The game is played on a rectangular grid, divided into tiles. All game entities have square shape and are located at some integer coordinates. When calculating distance, we count the number of tiles that need to be traversed to reach destination, going to a neighboring tile at one time (Manhattan distance).

Entities’ behavior is defined by their properties.

One of the most important properties defines the size of an entity. All entities in the game have square shape, with a side length equal to the defined value.

Some entities can move (these entities are called units). Moving entities always have a size of 1. They can move to a neighboring tile in one tick, if that tile is not occupied by some other entity.

Some entities can attack, and all entities have health and can be destroyed. If entity’s health gets below or equal to zero, it is removed from the game. Attacking entities have a limited attacking range, which is a maximum distance to the target for performing the attack. Each tick an entity is attacking, it subtracts a certain amount of health points from the target.

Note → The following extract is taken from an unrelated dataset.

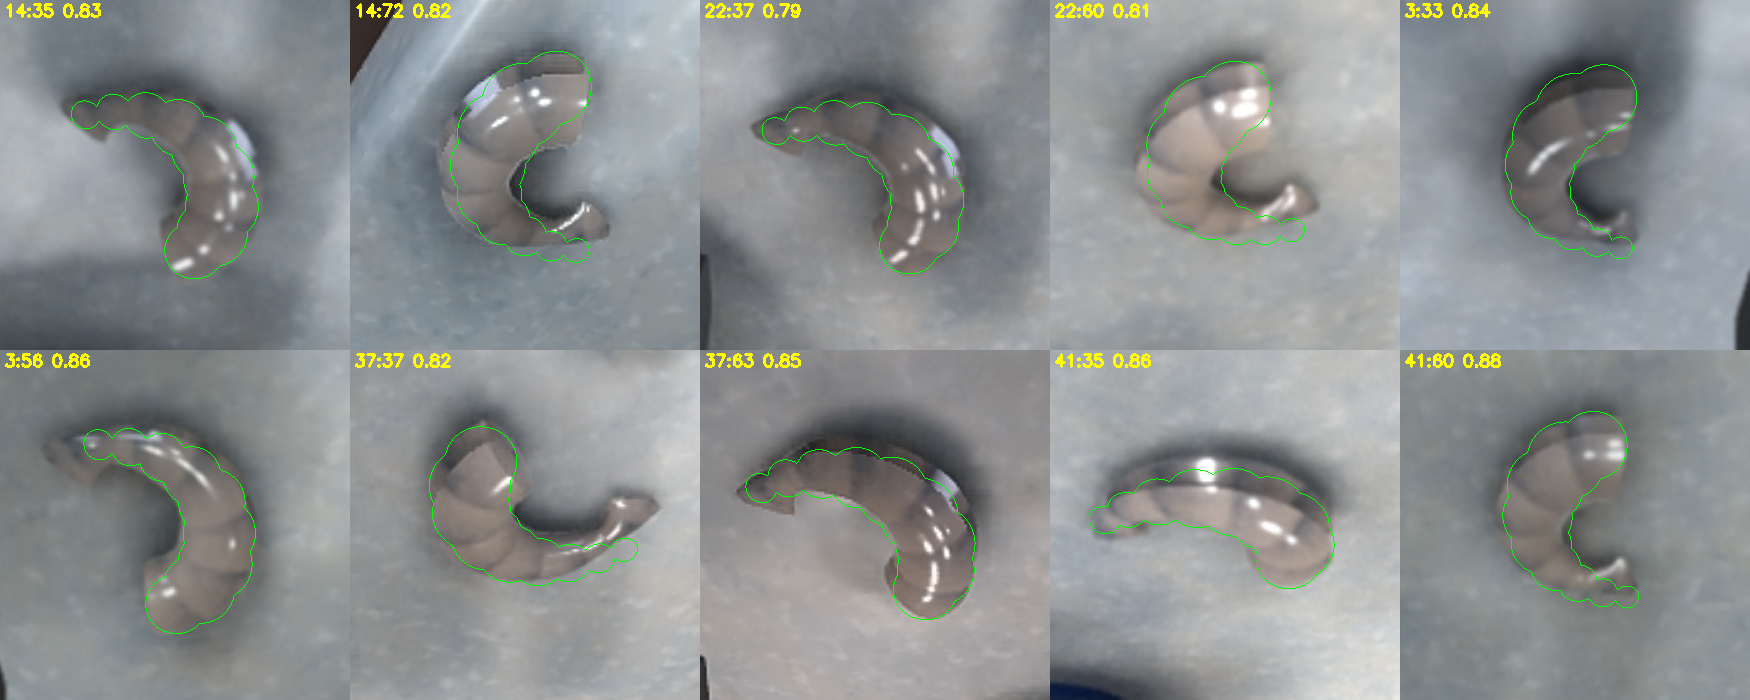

Also, some entities can repair other entities. Only adjacent entities can be repaired. Repairing is restoring a specified amount of health points in on tick. When repairing, target’s health can not go above its maximum health, specified in its properties. Only alive entities (with positive health) can be repaired.

Some of the attacking entities can also collect resources from the target. For each health point of damage, a fixed amount of resource (specified in target entity’s properties) is added to the attacker’s owning player.

Gathered resources can be used to build new entities. Some entity types can do that. New entity’s type is limited by capabilities of the builder, listed in its properties. To build a new entity, you have to spend a specified amount of resources. For units (movable entities), the exact amount of resources is equal to the value specified in properties of this unit’s type, plus current amount of player’s units of this type. For other entities, the cost is equal to the initial cost. You should also select a location not occupied by other entities, and located adjacent to the builder. Newly built entities have initial health equal either to entity’s maximum health, or to a specific value, as specified in builder entity’s properties.

When an entity is just built, it is inactive at first, meaning it can not perform any actions. To activate an entity, it has to reach its maximum health first. So, if an entity was built not with full health, it needs to be repaired first.

Also, there is one more restriction to building new entities. Besides resources, there is another parameter called “population”. Some entities provide population, while others use it. In order to build a new entity, the sum of population provided by all current player’s active entities should be greater than or equal to the sum of population used by all current player’s entities, including newly built one.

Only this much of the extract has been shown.